= In a Good Cause— =

1951 short story by Isaac Asimov

"In a Good Cause—" is a science fiction short story by American writer Isaac Asimov. The story first appeared in a 1951 edition of the anthology New Tales of Space and Time and was reprinted in the collection Nightfall and Other Stories (1969).

The book begins with the description of a statue containing three dates and an epigram: "In a good cause, there are no failures. There are only delayed successes." This is followed by a section for each of the three dates.

==Plot summary==
The story opens with a description of a statue on the grounds of the United Worlds organization raised to Richard "Dick" Altmayer. It displays a quote and three dates, which correspond to the three days upon which he was arrested for crimes motivated by his beliefs. The first is in the year 2755 of the "Atomic Era" (corresponding to 4700 AD in Asimovean chronology). In each case the public is initially outraged by his action but ultimately considers him a hero.

Altmayer and his friend Geoffrey Stock have opposing positions when conscripted into military service for a war between human-occupied star systems. Stock willingly reports for military duty, whilst Altmayer protests, believing that the various interstellar nations of humanity should be united against the Diaboli, an intelligent non-human race that also occupies several planetary systems in the galaxy.

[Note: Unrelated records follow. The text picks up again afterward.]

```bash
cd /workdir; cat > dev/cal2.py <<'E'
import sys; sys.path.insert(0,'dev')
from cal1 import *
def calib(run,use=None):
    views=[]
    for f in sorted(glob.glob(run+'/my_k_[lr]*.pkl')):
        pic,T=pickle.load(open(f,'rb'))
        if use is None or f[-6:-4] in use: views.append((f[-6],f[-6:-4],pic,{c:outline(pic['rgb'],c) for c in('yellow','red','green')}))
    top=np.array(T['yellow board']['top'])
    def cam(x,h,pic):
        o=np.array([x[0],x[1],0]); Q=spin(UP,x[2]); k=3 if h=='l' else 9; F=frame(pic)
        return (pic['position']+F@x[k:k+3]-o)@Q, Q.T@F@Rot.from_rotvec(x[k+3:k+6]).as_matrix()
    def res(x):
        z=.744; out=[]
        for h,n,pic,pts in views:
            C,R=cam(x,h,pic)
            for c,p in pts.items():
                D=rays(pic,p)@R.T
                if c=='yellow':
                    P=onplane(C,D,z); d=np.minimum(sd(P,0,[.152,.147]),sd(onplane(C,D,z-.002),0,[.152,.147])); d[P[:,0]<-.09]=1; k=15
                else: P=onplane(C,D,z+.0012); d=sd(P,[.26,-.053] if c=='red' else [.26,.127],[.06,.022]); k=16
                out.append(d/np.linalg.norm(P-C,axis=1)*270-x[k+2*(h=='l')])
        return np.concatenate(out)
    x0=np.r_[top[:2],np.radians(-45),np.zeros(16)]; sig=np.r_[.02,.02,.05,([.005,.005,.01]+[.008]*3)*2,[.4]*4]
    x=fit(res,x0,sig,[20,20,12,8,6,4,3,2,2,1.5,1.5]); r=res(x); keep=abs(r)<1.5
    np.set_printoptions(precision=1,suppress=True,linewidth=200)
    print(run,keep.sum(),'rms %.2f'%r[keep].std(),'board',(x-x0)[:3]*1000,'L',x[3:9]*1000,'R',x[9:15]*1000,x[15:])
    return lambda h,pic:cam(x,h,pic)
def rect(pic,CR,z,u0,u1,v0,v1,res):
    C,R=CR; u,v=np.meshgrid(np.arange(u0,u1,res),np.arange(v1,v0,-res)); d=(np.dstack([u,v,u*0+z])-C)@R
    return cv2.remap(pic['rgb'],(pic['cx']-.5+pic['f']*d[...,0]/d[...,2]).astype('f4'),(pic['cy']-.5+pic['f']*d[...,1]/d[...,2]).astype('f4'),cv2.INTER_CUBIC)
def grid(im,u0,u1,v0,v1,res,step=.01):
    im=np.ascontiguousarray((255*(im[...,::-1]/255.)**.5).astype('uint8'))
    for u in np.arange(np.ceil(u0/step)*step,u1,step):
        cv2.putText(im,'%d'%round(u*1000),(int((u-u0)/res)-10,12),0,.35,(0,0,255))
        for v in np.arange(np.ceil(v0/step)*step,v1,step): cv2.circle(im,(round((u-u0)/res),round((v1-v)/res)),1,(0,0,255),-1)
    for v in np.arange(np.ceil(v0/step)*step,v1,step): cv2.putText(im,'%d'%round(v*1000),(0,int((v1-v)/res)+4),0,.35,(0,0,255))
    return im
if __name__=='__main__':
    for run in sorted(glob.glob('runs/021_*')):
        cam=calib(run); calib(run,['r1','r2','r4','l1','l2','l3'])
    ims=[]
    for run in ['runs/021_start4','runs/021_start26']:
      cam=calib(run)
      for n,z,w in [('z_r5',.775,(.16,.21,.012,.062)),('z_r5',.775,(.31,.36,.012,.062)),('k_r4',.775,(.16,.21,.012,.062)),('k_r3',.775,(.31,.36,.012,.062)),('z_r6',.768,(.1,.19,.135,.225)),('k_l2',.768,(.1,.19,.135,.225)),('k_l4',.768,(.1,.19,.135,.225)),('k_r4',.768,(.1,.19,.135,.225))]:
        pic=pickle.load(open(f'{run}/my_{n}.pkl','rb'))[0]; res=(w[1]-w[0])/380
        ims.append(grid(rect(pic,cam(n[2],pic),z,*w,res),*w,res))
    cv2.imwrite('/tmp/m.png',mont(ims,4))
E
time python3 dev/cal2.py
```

Over a 45-year period, Stock reaches high military rank and then political office, whilst Altmayer is imprisoned and kept under house arrest several times for his radical idealism. He starts political parties and protest movements, all of which fail to achieve their objectives of uniting humanity.

Ultimately, Altmayer's desire for a united humanity is achieved after a war against the Diaboli. This unity, however, has been realised only through Stock's political manipulations rather than Altmayer's idealistic actions. Stock asks his one-time friend to be one of the delegates from Earth to a peace conference, but realizes that history will not record his own participation in the unification of humanity, but will instead vilify him as a cruel and short-sighted politician.

==Notes==
Asimov said that although stories usually depict their authors' opinions, "this particular story ... doesn't quite reflect my own feelings. Groff Conklin ... once said that he liked this story, even though he disagreed with its philosophy, and to my embarrassment, I find that that is exactly how I myself feel".